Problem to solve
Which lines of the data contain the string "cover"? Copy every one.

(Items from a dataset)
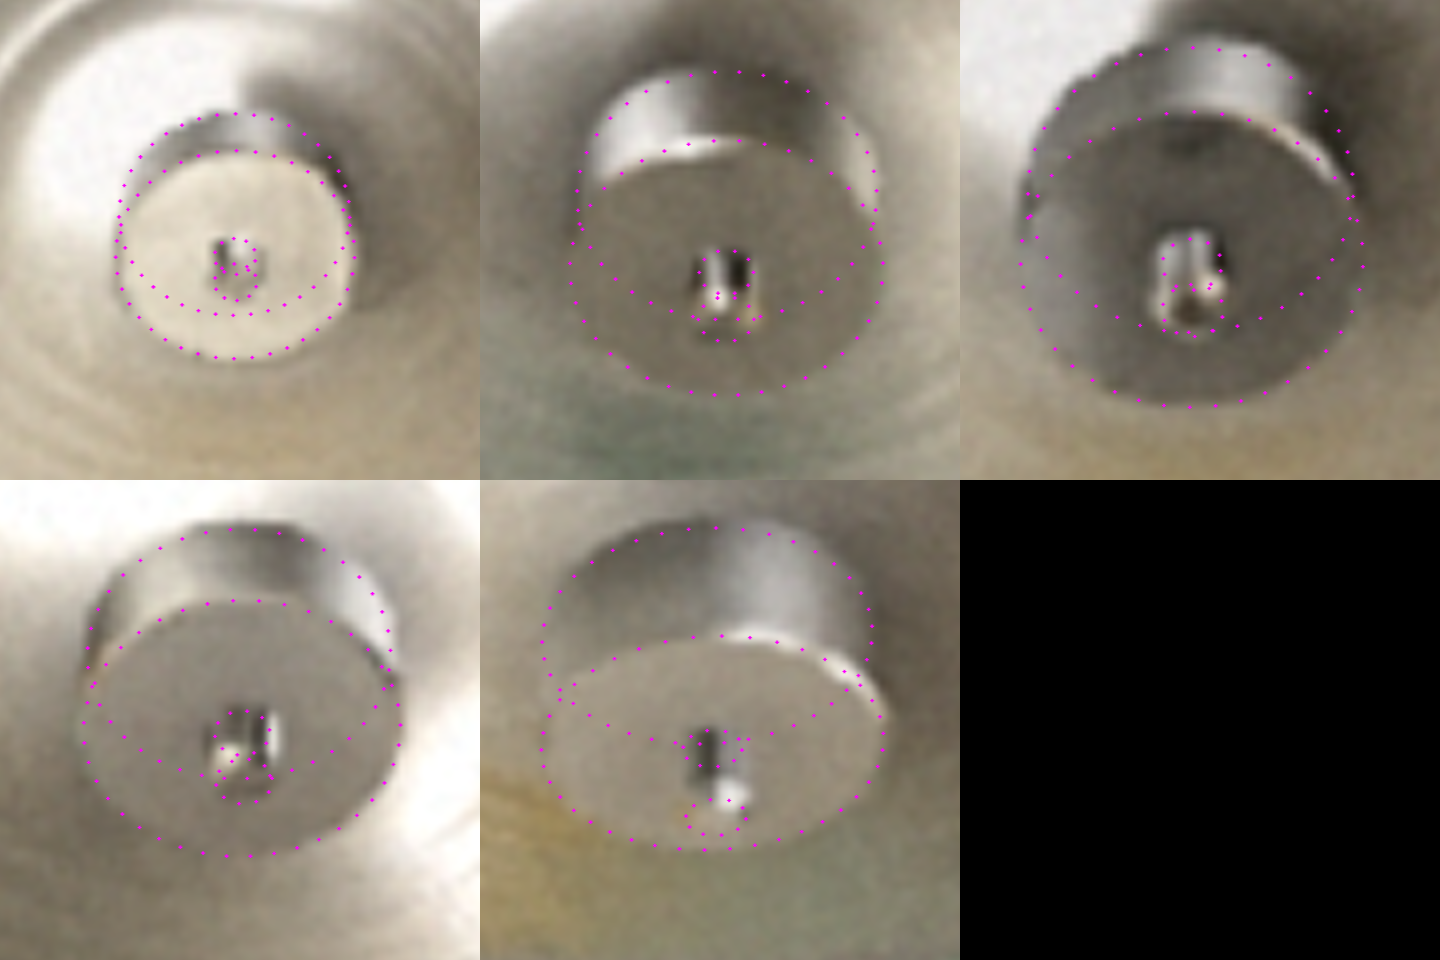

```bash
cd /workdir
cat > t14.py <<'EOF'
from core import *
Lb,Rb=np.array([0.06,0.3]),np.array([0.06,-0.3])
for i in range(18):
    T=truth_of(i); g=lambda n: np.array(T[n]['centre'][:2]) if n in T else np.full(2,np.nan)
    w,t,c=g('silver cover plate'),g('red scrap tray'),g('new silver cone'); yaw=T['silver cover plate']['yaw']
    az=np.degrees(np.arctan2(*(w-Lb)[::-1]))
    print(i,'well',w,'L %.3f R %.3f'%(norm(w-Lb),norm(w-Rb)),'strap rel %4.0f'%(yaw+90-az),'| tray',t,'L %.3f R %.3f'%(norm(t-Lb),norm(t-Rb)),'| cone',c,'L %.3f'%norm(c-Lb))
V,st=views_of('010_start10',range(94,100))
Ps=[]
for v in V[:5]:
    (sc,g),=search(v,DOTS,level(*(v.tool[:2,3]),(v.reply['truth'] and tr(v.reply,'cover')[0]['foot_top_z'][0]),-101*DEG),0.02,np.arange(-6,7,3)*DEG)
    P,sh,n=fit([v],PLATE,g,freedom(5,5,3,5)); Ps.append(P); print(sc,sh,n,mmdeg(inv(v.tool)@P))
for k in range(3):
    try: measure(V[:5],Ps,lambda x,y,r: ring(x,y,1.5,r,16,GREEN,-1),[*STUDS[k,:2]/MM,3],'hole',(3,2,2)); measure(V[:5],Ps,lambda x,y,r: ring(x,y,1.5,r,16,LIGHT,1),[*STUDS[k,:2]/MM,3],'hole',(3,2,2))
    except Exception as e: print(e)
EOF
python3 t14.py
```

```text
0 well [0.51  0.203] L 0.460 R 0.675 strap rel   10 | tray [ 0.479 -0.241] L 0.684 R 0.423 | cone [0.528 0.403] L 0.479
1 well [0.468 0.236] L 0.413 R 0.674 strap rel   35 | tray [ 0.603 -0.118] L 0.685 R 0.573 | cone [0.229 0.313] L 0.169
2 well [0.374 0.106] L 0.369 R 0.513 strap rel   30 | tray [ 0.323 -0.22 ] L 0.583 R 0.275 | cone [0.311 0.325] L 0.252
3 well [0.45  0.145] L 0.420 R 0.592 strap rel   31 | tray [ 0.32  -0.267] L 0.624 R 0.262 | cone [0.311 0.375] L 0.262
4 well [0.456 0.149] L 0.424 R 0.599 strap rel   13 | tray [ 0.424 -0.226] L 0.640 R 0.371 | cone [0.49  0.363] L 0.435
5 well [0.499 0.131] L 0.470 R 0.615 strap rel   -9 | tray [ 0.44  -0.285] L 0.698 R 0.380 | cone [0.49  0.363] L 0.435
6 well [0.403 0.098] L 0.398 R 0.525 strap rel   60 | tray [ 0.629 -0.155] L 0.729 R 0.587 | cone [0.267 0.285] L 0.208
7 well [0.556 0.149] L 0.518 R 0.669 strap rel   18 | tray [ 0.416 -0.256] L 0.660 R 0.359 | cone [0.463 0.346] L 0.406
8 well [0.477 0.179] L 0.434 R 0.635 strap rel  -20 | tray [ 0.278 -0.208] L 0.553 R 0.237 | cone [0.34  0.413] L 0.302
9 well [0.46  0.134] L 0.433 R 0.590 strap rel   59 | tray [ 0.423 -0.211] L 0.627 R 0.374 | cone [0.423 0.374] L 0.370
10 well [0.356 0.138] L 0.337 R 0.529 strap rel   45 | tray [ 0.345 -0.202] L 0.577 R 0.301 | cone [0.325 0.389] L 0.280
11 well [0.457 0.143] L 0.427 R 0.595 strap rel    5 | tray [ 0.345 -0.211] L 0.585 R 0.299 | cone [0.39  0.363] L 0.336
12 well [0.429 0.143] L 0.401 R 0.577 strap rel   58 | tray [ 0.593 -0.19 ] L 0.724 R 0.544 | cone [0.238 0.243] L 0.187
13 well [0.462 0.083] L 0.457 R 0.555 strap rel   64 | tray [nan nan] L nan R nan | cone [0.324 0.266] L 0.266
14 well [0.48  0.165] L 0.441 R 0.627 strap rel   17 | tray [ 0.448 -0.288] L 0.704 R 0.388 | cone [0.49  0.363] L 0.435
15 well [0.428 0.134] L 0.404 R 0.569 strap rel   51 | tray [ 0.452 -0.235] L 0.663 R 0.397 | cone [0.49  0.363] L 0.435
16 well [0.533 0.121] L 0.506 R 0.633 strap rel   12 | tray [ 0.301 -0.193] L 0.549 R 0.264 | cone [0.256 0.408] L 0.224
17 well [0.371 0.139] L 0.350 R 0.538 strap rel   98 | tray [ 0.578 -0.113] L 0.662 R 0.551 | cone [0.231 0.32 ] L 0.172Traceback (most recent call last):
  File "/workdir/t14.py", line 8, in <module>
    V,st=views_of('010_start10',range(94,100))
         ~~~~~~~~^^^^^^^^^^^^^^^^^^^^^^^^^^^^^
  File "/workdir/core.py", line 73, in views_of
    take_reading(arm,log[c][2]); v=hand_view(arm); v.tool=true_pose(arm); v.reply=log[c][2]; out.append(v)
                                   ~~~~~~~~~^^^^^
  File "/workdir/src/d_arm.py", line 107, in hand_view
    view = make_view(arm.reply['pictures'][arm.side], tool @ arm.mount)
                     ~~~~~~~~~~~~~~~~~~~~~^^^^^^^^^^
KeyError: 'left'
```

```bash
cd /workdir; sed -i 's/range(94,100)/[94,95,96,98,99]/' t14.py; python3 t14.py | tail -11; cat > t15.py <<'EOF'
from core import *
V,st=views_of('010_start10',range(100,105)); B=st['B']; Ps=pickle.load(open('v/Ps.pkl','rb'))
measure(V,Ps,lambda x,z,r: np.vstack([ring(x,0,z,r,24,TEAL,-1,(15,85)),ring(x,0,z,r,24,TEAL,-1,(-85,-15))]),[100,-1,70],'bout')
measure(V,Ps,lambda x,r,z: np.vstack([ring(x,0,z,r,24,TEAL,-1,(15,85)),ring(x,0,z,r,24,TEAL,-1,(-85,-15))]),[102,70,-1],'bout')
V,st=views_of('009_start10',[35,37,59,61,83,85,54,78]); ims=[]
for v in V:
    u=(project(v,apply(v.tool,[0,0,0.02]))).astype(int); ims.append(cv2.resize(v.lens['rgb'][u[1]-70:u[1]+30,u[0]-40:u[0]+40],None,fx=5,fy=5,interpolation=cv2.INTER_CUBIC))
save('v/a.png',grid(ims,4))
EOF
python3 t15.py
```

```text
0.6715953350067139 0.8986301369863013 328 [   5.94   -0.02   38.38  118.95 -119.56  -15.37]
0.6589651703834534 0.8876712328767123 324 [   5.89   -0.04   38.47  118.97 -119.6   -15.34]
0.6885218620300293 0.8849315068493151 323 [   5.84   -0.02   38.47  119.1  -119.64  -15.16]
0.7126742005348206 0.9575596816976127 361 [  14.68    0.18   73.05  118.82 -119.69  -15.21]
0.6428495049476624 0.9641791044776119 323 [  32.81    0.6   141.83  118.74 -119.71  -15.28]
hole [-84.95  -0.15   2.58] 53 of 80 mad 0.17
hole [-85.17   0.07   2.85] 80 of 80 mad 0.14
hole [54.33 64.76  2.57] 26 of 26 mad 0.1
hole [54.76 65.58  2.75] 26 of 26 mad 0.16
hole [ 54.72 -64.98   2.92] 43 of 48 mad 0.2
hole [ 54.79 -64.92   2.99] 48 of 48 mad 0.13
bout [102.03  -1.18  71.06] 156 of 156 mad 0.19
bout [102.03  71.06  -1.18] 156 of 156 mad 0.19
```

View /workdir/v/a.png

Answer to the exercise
    w,t,c=g('silver cover plate'),g('red scrap tray'),g('new silver cone'); yaw=T['silver cover plate']['yaw']
    (sc,g),=search(v,DOTS,level(*(v.tool[:2,3]),(v.reply['truth'] and tr(v.reply,'cover')[0]['foot_top_z'][0]),-101*DEG),0.02,np.arange(-6,7,3)*DEG)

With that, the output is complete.